Each pointer traverses the array at most once. With two pointers moving inward (or both moving right), the total number of steps is bounded by n. Each comparison is O(1), giving O(n) overall. No auxiliary data structures are needed — just two index variables.
Review these before coding to avoid predictable interview regressions.
Wrong move: Loop endpoints miss first/last candidate.
Usually fails on: Fails on minimal arrays and exact-boundary answers.
Fix: Re-derive loops from inclusive/exclusive ranges before coding.
Wrong move: Advancing both pointers shrinks the search space too aggressively and skips candidates.

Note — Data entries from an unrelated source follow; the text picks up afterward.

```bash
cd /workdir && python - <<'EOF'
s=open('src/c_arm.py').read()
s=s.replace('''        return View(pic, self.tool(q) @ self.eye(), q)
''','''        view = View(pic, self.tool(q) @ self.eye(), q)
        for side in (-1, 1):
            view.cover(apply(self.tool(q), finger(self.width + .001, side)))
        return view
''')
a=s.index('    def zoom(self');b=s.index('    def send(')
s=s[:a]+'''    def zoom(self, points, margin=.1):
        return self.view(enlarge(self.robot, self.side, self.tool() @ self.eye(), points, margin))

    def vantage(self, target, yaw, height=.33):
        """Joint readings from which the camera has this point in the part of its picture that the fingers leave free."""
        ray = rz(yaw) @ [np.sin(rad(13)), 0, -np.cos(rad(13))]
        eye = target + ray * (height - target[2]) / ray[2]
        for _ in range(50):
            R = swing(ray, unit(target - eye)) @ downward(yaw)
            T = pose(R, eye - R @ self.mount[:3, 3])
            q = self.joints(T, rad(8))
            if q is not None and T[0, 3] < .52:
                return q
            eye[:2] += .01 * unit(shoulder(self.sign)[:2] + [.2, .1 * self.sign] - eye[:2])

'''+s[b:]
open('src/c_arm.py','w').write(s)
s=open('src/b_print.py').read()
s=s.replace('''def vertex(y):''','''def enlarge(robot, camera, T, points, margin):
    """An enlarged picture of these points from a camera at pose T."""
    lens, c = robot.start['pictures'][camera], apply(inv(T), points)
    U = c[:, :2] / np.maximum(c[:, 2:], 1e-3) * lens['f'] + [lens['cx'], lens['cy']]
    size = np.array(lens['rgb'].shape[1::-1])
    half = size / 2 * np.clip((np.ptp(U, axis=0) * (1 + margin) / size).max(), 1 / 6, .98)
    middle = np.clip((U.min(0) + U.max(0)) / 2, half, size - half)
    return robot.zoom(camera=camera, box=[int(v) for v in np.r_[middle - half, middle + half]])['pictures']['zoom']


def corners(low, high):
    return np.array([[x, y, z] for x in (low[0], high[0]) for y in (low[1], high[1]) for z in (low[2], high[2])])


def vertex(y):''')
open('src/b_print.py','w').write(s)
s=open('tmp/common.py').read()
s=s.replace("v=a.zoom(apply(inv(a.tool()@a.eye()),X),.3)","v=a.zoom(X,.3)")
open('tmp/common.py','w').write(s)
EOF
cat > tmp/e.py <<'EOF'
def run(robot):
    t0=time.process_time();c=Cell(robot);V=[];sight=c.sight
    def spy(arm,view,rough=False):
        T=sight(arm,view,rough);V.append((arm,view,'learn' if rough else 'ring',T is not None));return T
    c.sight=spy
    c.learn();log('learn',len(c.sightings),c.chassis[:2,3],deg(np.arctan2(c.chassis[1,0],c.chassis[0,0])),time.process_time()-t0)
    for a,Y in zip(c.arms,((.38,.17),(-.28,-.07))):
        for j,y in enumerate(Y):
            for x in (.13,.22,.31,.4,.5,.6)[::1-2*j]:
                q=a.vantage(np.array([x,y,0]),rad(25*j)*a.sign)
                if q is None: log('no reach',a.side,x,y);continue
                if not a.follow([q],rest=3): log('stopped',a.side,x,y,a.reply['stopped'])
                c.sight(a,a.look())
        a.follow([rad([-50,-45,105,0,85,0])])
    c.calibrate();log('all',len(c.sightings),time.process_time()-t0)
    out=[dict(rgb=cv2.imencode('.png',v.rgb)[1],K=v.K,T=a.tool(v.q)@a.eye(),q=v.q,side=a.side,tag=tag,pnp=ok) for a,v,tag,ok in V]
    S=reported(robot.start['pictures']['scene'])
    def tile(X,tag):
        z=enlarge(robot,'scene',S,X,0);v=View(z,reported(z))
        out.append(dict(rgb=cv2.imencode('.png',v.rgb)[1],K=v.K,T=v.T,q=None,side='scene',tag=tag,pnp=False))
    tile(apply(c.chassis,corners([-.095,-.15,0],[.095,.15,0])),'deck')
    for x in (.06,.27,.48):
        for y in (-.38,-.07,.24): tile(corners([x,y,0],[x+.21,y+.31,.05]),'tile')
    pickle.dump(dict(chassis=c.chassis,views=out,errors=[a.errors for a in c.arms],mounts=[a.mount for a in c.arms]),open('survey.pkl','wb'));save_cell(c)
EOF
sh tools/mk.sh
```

Usually fails on: A valid pair can be skipped when only one side should move.
Fix: Move exactly one pointer per decision branch based on invariant.
Wrong move: Pushing without popping stale elements invalidates next-greater/next-smaller logic.
Usually fails on: Indices point to blocked elements and outputs shift.
Fix: Pop while invariant is violated before pushing current element.
Wrong move: Locally optimal choices may fail globally.
Usually fails on: Counterexamples appear on crafted input orderings.
Fix: Verify with exchange argument or monotonic objective before committing.